11月25日(金)東京・青山の月見ル君想フにて、柴山一幸の〈Fly Fly Fly Release Tour〉ファイナル公演が行われた。

前作から1年半ぶり、6作目となるアルバム『Fly Fly Fly』を引っ提げて名古屋、高知、広島、神戸で行われてきた今回のツアー。この日は名古屋公演に続きバンドセットで行われ、ゲストを迎えて全22曲。感情のすべてをむき出しにしたライヴは3時間近くに及んだ。

オープニングは3ピースバンドThe Uranus(八橋義幸、岩崎なおみ、西野真純)のライヴからスタート。月見ルには初めての出演とのことだが、八橋の歪んだギターを核として奏でられるオルタナティブ・サウンドは大きな月をバックにすることで幻想的な魅力を発揮して、これ以上ない会場とのマッチングの良さを感じさせた。

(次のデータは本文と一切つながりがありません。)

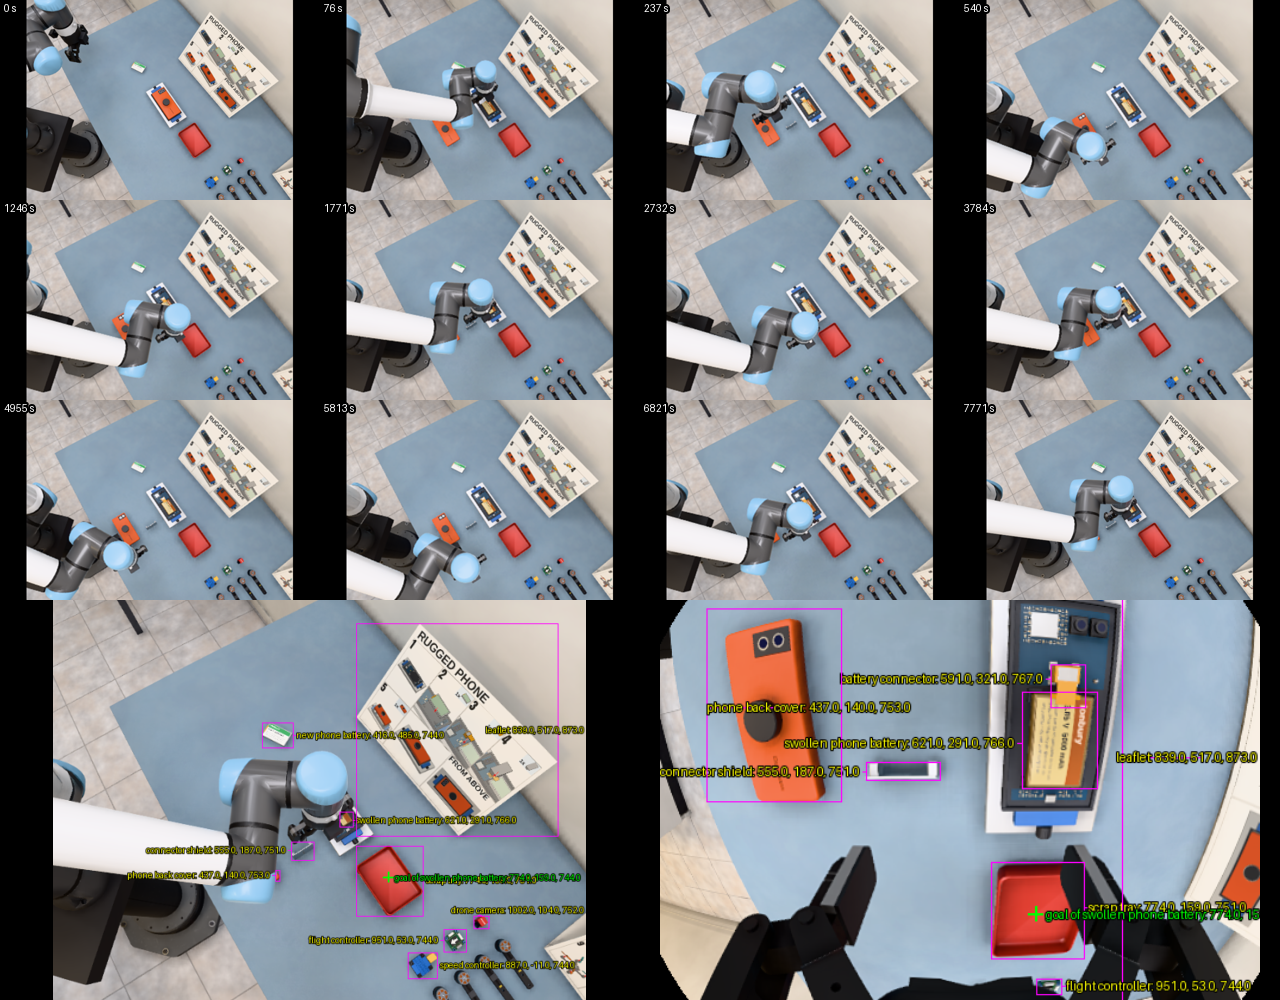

柴山一幸のライヴは、まず柴山と平田崇(Gt)と森芳樹(Per)の3人によるアンプラグドでアルバムの一曲目「Thank you for me」からゆったりと始まり、残りのバンドメンバー杉浦琢雄(Key) 、加藤ケンタ(Gt)、若山隆行(B)、矢部浩志(Dr)を呼び込んで「uSOTSUKI」から改めてバンドセットで始まった。総勢7人の大編成は、柴山のボーカルの抑揚に合わせて寄り添い、一部の隙も無く息がピッタリ。粘っこいファンク・チューン「見果てた男」、『Fly Fly Fly』からの軽快なポップソング「サーモスタット」等、柴山の輪郭のクッキリしたメロディ、ヴォーカルが真ん中にある分、楽器の押し引きが絶妙でとても気持ち良い。「俺の中の大ヒット曲!」と叫んでからギターがソリッドなイントロを鳴らすとアップテンポな「オマモリ」をハンドマイクで熱唱、ヘヴィな16ビートで踊らせた「ペットサウンド」へと続き観客も手拍子で盛り上がる。ネガティヴを芸にすれば、と言われたけど元々ただのネガティヴだから芸にならない、といった気取らないユーモアたっぷりのMCを挟みながらスルっと始まったメロウな「Welcome!Welcome!」、続く「butterfly」「一つの幸せ」の3曲は情感たっぷりに歌われ、ステージ後方から放たれる放射状の照明も相まって、ノスタルジックな気分にさせられた。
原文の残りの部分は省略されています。